Per tutti questi servizi i ragazzi si devono appoggiare al Martino Martini. Per le due ore di educazione fisica bisogna tornare nella palestra dell’edificio centrale. L’unica nota positiva è che il tragitto implica di per se stesso l’attività fisica. Il tempo è stato così ottimizzato.
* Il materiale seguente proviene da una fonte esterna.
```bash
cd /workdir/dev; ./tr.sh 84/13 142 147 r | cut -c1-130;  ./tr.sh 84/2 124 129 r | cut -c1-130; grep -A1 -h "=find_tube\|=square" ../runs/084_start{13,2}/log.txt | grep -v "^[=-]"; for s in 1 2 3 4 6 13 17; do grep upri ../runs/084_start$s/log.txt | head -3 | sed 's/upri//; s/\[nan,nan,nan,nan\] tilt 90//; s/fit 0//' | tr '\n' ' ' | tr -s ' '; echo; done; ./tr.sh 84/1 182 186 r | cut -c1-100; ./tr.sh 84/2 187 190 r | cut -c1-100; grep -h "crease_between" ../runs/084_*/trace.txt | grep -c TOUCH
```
Molti ragazzi, soprattutto coloro che si apprestano a frequentare la prima Scienze Umane, sono stati letteralmente delusi.

La scelta del Martino Martini è stata fatta in base a ciò che offre la struttura stessa, piena di servizi e all’avanguardia, e sicuramente nessuno si aspettava di ritrovarsi laggiù. Anche perché le iscrizioni sarebbero crollate.

Alla fine insomma i bei propositi di cominciare il nuovo percorso delle scuole superiori in una struttura moderna e innovativa sono crollati.

Mezzolombardo non sta sicuramente con le mani in mano. Konrad Vedovelli, esponente del consiglio comunale e a capo del gruppo consiliare “Mezzolombardo, partecipa!” prende la parola e si schiera a favore dei genitori e dei ragazzi:”Non è giusto. Capisco quanto richiesto dai genitori, che hanno iscritto i loro figli in una scuola pensando di avere a disposizione una determinata struttura, e invece un intero corso si ritrova in una struttura che è vecchia.

Noi in concreto abbiamo depositato una mozione (qui l’articolo in dettaglio) che verrà discussa martedì, ma non solo. Insieme a tutti i consiglieri comunali di minoranza (Corrado Aldrighetti, Luca Girardi, Paolo Mazzoni, Luigi Rossi e Danilo Viola) abbiamo presentato un’opposizione alla delibera di giunta (qui l’articolo in dettaglio).

La giunta di Mezzolombardo ha deliberato di dare in concessione in comodato gratuito alla scuola Martino Martini il “Cason” per quattro anni rinnovabili. Noi ci siamo opposti. Non deve essere una cosa che si trascini nel tempo.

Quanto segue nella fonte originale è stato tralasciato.